Florida’s first school buses were drawn by horses or mules rather than the growling diesel engines we’re familiar with today. Duval County is often credited with establishing the first horse-drawn school bus system in 1898, but it’s safe to say other counties likely had similar arrangements–or at least some of the local schools did. Teachers sometimes did double duty and drove the bus, picking up their charges every morning and then dropping them off in the afternoon on the way home. In at least a few cases, older students did the driving!
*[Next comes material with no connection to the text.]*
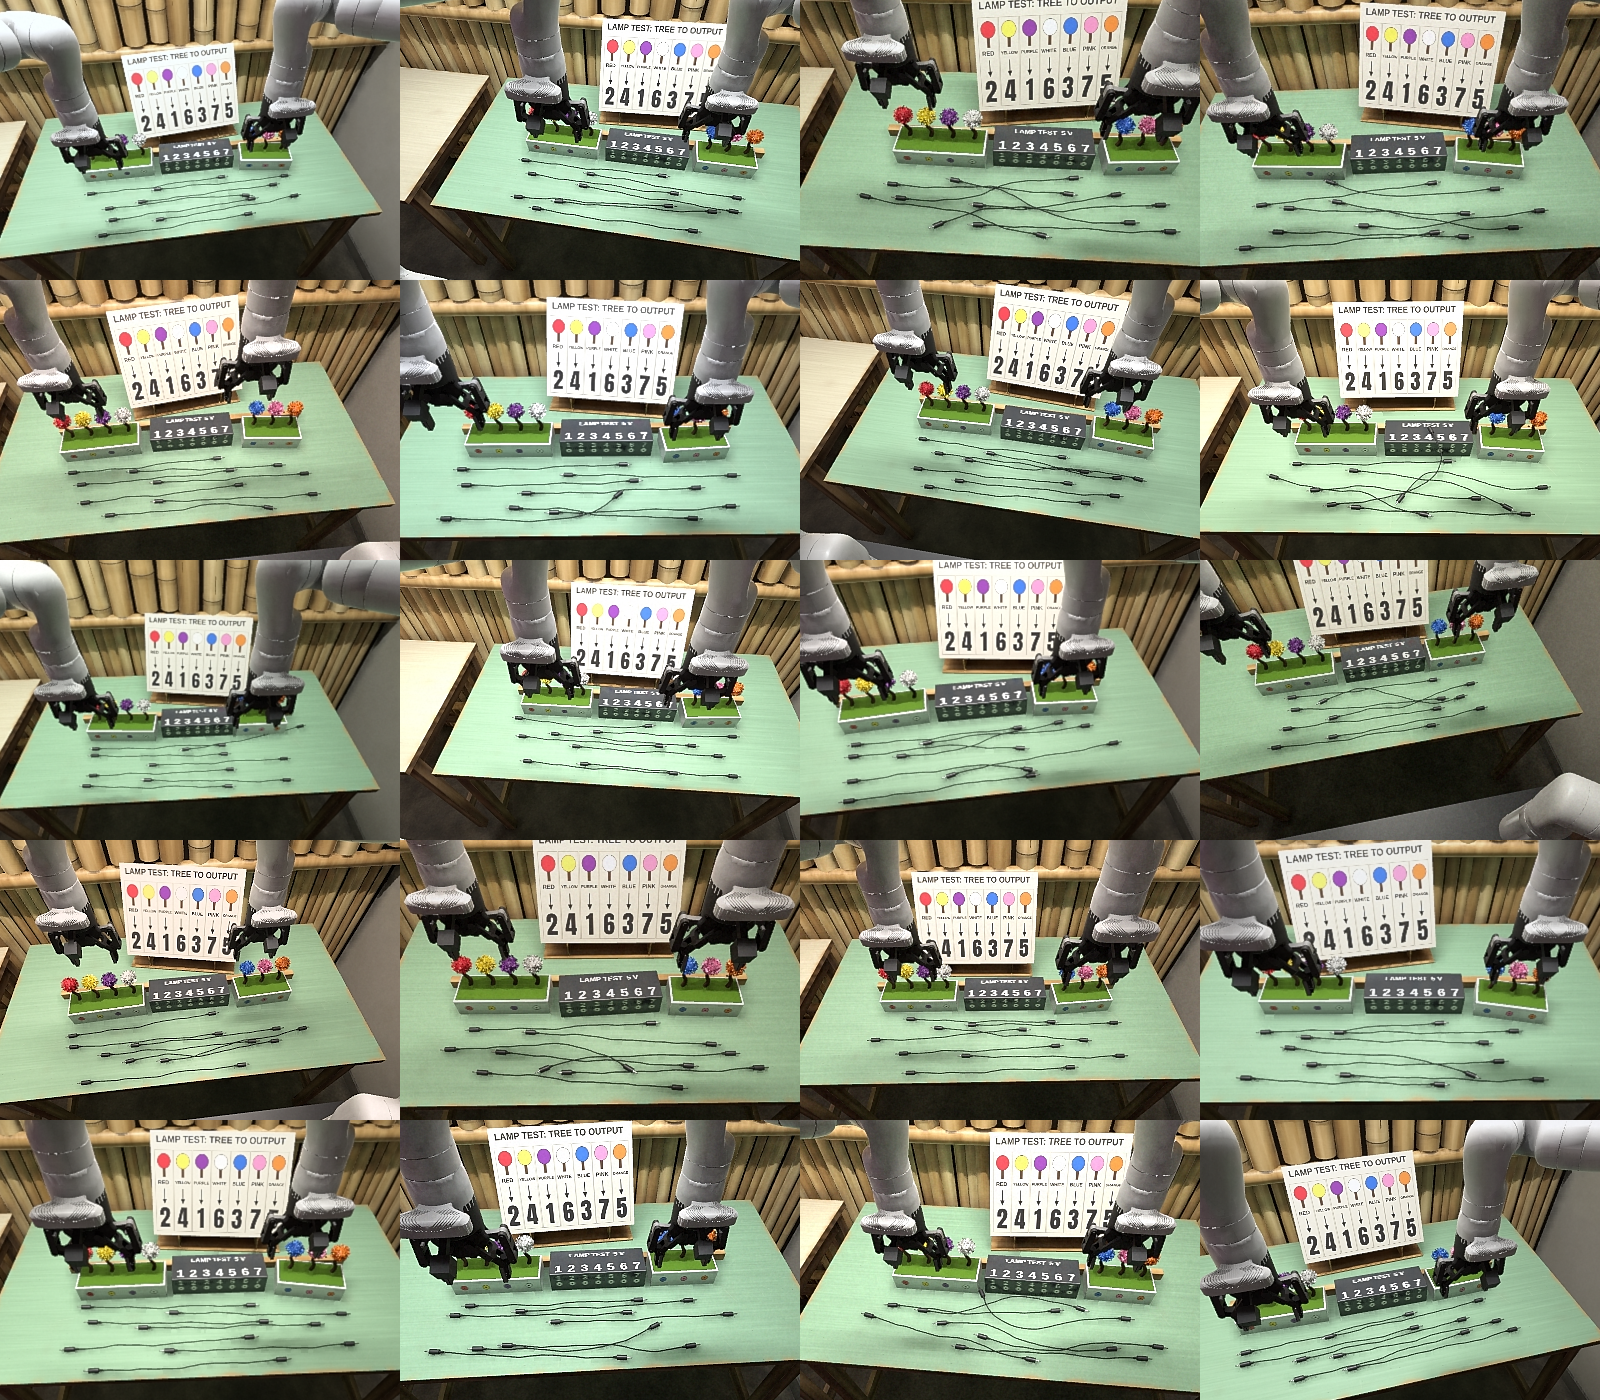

Once automobiles came onto the scene, it was only a matter of time before schools began using them to transport students. The first engine-powered school buses didn’t come from the factory looking like a school bus, however–they were converted from cars. In the earliest days of the automobile, a car body could be easily removed and replaced with whatever the owner needed–a flat bed, a series of benches for seating a crowd, or even an enclosed space for camping. So, when a local school district decided they wanted a bus, someone would remove the factory body from a Model T or similar car and add on a bus body. As school buses became more popular, companies started selling ready-made bus bodies, complete with special lights, door locks and a paint job. The Smith-Neil-Rivers Body Corporation in Jacksonville was one such company, but interestingly their standard color options didn’t include yellow–the choices were green or orange!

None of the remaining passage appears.